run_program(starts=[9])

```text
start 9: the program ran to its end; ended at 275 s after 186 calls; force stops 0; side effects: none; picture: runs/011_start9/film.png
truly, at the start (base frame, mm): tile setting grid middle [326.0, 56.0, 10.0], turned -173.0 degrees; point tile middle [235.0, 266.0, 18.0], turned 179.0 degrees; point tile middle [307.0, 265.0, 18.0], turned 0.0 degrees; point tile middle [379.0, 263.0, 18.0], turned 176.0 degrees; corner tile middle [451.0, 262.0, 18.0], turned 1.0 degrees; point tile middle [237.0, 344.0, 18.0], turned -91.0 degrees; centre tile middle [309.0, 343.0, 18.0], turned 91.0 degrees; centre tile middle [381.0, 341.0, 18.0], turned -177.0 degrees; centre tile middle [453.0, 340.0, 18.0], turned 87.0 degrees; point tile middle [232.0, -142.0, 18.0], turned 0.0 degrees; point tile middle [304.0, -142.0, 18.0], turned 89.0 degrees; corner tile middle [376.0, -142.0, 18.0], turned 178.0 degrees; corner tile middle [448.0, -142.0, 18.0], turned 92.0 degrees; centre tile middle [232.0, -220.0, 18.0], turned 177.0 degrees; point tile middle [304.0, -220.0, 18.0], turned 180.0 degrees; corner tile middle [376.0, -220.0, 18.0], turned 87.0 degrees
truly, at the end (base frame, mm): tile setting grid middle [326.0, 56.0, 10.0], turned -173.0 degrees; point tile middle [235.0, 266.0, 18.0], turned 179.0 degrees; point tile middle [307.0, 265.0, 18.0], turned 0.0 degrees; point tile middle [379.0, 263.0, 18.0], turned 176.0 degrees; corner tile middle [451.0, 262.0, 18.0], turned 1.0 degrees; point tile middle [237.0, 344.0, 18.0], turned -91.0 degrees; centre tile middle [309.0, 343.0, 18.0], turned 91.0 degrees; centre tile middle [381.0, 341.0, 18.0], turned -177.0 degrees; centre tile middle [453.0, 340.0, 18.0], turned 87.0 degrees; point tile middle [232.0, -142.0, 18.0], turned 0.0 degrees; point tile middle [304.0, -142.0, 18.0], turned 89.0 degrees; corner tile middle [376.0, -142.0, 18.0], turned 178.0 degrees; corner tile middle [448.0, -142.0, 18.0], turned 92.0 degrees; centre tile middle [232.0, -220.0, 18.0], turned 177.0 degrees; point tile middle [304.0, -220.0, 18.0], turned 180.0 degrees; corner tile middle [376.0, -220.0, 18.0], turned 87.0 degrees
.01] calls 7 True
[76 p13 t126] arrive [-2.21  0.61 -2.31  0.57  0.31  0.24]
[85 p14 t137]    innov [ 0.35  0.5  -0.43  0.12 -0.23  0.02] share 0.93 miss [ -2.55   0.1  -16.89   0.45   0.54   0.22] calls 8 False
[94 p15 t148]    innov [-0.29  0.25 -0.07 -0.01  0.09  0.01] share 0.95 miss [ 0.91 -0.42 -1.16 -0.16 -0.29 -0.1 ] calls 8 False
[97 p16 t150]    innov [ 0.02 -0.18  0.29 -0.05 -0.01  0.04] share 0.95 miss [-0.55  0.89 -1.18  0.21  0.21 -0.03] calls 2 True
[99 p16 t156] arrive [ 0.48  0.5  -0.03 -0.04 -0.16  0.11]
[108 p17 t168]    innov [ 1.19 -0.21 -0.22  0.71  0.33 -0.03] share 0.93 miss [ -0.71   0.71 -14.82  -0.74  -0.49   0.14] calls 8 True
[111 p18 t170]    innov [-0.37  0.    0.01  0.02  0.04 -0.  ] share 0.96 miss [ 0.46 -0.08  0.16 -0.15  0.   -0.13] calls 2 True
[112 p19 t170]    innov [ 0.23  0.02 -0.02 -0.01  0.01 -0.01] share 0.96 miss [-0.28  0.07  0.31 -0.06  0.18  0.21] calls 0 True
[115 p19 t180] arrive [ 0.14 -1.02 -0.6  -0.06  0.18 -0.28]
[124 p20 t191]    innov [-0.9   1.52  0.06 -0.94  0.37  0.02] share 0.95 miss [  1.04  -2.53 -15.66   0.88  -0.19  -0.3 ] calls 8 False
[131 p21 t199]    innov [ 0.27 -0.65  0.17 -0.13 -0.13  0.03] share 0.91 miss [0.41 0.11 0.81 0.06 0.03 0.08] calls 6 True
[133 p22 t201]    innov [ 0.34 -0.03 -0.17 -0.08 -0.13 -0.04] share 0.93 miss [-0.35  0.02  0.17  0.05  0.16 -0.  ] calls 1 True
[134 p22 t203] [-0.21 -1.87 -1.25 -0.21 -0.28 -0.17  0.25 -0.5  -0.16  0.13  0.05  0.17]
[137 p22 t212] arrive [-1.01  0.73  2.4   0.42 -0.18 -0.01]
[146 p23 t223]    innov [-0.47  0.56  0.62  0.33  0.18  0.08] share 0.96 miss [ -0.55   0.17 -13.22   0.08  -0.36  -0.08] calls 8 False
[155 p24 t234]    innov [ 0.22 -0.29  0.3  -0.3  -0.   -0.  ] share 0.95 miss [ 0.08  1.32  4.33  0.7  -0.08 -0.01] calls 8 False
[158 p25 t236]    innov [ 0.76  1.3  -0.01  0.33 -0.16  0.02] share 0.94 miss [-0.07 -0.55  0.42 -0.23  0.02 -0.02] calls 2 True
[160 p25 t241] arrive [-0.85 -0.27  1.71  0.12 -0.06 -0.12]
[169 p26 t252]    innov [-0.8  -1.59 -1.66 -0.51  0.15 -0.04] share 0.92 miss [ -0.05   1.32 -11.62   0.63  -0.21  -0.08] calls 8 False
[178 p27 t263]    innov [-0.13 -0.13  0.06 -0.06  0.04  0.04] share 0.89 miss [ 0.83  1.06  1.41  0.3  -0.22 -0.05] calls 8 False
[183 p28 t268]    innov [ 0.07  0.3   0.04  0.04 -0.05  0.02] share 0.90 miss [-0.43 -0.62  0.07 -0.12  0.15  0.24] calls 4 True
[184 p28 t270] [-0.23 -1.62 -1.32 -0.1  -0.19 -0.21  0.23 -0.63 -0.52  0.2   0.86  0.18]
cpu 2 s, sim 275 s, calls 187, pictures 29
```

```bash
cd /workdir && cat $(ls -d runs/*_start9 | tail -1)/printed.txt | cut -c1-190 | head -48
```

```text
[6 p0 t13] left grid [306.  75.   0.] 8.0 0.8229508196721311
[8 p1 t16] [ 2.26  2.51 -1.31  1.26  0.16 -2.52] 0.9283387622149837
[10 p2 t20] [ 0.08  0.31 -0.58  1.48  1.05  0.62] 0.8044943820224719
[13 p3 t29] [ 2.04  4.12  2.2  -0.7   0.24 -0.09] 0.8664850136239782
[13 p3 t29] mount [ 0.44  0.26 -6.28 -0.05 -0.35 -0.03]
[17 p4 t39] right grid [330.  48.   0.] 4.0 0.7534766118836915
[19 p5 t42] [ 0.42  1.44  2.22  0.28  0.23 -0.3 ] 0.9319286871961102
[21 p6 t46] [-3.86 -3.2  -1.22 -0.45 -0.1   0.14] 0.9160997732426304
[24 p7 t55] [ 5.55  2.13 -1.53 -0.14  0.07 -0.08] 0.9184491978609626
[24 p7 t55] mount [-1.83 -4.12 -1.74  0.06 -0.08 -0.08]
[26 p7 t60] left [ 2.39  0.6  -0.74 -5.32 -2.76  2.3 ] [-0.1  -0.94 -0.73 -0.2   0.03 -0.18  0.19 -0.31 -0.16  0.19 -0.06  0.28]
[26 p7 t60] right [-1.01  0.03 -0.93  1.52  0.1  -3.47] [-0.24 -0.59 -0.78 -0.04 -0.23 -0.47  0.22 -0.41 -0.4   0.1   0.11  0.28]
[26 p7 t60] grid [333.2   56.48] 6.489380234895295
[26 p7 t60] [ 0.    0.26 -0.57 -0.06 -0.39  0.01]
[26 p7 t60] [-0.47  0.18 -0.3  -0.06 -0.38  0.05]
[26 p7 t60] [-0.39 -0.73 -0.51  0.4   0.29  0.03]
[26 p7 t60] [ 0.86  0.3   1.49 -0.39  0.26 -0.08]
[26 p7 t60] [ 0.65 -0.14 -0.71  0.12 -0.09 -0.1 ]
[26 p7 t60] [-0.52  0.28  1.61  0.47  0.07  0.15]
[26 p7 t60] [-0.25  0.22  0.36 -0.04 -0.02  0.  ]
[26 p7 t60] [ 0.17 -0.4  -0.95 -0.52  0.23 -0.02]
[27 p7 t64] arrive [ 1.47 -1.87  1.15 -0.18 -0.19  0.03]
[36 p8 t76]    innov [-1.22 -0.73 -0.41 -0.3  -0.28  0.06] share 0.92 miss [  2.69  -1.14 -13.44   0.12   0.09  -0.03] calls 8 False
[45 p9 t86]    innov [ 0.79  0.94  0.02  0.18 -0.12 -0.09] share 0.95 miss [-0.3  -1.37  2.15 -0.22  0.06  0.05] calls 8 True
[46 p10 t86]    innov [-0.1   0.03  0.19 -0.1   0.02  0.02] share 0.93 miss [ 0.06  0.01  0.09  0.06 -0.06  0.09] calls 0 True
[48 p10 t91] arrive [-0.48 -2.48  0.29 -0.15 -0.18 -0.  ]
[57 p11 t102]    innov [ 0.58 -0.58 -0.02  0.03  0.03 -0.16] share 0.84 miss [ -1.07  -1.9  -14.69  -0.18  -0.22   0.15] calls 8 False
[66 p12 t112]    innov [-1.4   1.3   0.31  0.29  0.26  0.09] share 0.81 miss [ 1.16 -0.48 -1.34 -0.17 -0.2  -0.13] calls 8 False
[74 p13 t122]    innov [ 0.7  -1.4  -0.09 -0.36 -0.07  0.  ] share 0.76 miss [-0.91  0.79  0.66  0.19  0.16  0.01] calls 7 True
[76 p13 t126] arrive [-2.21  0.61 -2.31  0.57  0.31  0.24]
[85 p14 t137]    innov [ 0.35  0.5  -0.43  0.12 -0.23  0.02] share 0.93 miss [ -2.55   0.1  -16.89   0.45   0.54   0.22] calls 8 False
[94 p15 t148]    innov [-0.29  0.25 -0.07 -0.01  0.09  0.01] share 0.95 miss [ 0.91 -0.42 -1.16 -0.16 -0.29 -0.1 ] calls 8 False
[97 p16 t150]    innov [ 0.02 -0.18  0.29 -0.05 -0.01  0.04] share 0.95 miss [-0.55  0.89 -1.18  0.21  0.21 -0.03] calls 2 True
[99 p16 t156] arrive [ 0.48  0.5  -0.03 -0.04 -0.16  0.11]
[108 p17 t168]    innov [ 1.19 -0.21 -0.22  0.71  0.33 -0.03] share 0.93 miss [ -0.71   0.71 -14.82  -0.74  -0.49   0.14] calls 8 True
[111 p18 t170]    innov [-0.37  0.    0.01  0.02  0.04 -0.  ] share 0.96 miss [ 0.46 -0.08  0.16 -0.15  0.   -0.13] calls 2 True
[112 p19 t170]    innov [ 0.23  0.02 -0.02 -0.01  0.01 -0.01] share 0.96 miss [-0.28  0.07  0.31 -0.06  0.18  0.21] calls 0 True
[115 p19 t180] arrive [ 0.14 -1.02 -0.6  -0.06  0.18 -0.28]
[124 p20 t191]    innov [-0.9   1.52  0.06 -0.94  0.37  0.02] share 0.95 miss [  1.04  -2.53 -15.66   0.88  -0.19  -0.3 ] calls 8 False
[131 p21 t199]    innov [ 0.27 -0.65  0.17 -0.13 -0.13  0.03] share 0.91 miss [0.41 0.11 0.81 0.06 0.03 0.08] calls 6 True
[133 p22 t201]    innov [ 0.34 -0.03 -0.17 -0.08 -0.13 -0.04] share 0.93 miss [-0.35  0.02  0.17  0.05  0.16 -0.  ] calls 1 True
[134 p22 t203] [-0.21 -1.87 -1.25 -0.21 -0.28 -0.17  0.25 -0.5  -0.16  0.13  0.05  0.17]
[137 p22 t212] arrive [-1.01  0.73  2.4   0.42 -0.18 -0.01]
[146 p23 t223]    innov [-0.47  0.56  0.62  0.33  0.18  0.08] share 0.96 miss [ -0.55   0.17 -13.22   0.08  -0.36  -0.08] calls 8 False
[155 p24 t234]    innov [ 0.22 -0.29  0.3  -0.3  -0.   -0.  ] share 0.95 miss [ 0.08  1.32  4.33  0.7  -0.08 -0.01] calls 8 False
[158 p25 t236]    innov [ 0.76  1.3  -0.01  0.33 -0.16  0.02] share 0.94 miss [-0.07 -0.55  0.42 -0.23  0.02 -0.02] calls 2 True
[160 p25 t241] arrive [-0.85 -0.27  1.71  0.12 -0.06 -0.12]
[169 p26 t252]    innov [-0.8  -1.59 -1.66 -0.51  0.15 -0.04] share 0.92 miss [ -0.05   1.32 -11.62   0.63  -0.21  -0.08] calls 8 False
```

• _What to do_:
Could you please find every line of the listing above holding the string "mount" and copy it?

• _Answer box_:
[13 p3 t29] mount [ 0.44  0.26 -6.28 -0.05 -0.35 -0.03]
[24 p7 t55] mount [-1.83 -4.12 -1.74  0.06 -0.08 -0.08]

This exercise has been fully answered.